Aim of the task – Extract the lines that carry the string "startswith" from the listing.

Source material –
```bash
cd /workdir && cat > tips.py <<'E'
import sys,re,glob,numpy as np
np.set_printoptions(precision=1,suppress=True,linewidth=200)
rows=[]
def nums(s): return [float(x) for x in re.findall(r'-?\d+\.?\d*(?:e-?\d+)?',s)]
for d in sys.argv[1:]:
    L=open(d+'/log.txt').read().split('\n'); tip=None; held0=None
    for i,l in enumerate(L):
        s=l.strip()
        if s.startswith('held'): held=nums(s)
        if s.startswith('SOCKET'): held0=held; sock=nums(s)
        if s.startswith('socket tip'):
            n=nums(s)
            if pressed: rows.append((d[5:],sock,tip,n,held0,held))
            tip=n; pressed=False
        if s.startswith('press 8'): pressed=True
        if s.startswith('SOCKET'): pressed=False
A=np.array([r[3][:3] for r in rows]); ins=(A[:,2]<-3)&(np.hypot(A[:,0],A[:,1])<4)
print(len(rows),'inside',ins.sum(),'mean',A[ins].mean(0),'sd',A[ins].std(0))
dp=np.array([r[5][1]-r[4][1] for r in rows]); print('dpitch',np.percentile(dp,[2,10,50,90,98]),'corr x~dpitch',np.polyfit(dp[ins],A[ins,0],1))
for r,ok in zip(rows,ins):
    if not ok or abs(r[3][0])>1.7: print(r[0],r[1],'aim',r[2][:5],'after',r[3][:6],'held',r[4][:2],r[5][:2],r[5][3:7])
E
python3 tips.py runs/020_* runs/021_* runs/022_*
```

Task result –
        if s.startswith('held'): held=nums(s)
        if s.startswith('SOCKET'): held0=held; sock=nums(s)
        if s.startswith('socket tip'):
        if s.startswith('press 8'): pressed=True
        if s.startswith('SOCKET'): pressed=False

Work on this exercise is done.